En 2018 l’ensemble Hélios créait à Paris Guernica, au Musée Picasso. « La structure de la pièce est très étroitement liée à ce chef-d’œuvre de l’art pictural. Le tableau montre six personnages divisés en trois paires : deux femmes, deux hommes et deux animaux. Chaque couple contient une figure tragique – la femme avec l’enfant tué, le soldat mourant, le cheval blessé – et une figure dramatique – la femme en fuite, l’homme qui lève les bras, le taureau impassible. Ainsi, en tentant d’appliquer en musique la nuance entre drame et tragédie, ai-je construit six situations musicales dont chacune est liée à une figure. Ces situations se succèdent plusieurs fois, revenant dans une tension tournoyante, comme si le tableau nous happait de plus en plus vite en son pouvoir. Si vous y regardez de plus près, vous voyez deux sources d’espoir dans la toile : une ampoule allumée et un bras qui tend une torche. Aussi, dans le tourbillon, une résonnance amorce-t-elle à plusieurs reprises le développement d’un élément de lumière qu’incarnent les figures archétypiques de la mélodie et de la musique chorale », explose Solbiati [traduit de l’italien par le chroniqueur]. L’impressionnante énergie de Guernica – pour flûte(s), violon alto et violoncelle – accueille des figuralismes évidents, comme le sifflement des bombes ou le sinistre vrombissement des cinquante-sept avions qui détruisirent le ville basque le 26 avril 1937.

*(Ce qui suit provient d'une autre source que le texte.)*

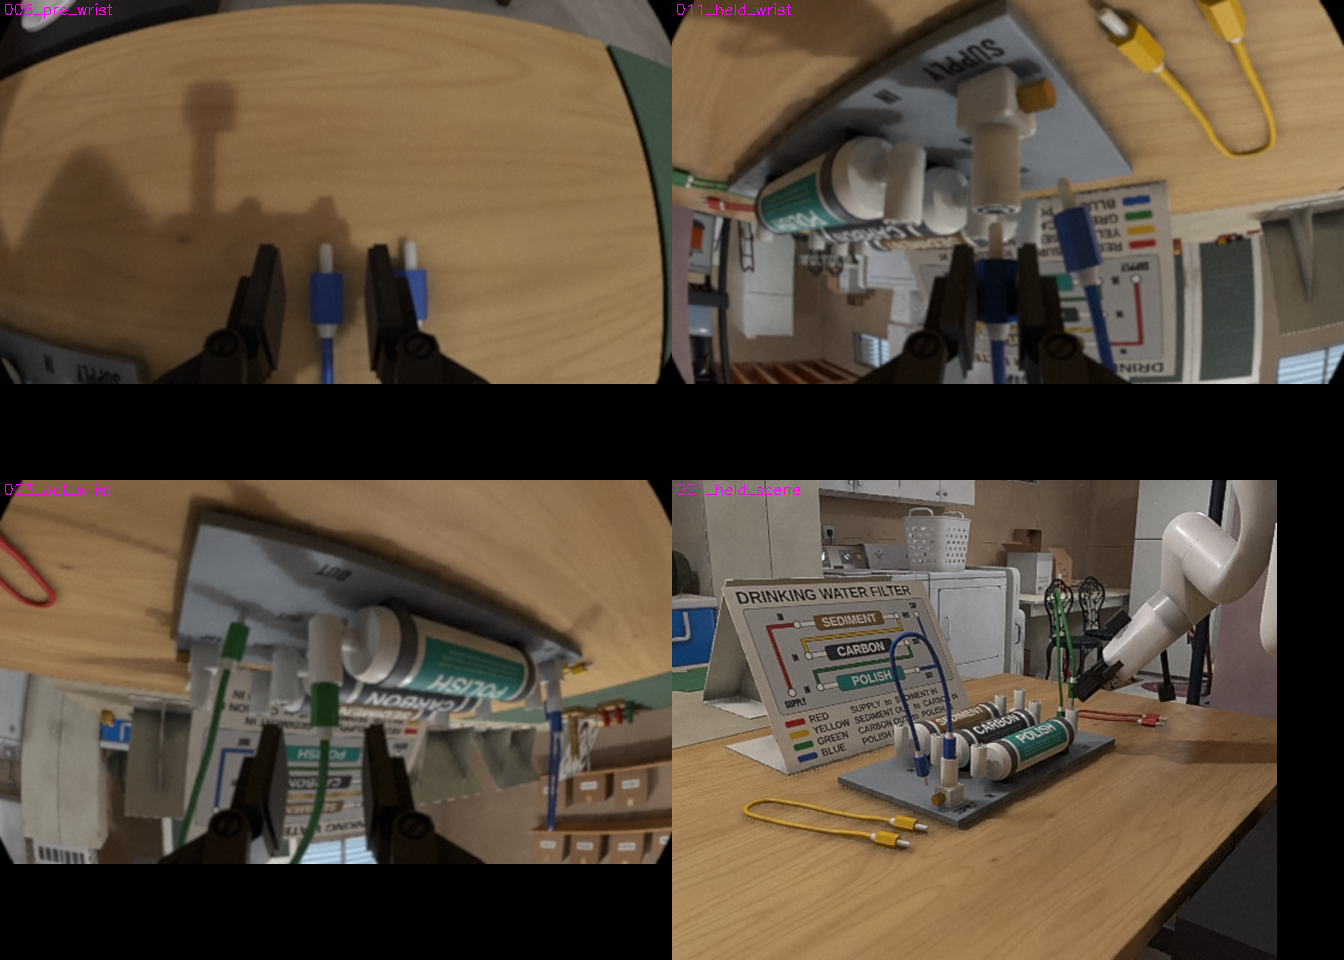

En dénommant Novus l’œuvre commandée par Ex Novo pour le concert fêtant son soixantième anniversaire, Solbiati affirme tant et toujours sa volonté d’avancer vers la nouveauté. À l’origine, Per Aldo, une pièce pour flûte, clarinette, piano, violon, violoncelle, écrite en 2010, que l’ensemble Divertimento a créé au Château Caetani de Sermoneta, le 1er juillet 2011, dans le cadre du Festival Pontino, trois mois après la disparition du compositeur Aldo Clementi. Elle intègre des éléments stylistiques chers à ce dernier, ainsi qu’une citation des Moments musicaux de Schubert, en référence à l’avis élogieux qu’il donnait lors d’une émission radiophonique de leur orchestration effectuée par son cadet. Dans Novus, ce Sospeso, nebbioso délicat est suivi d’un énergique Febbrile anamorphique de la forme sonate – « mon rapport ironique et souriant avec la tradition ». On retrouve avec avantage le flûtiste Daniele Ruggieri qu’entourent les instrumentistes précités ainsi que le clarinettiste Davide Teodoro et le pianiste Aldo Orvieto.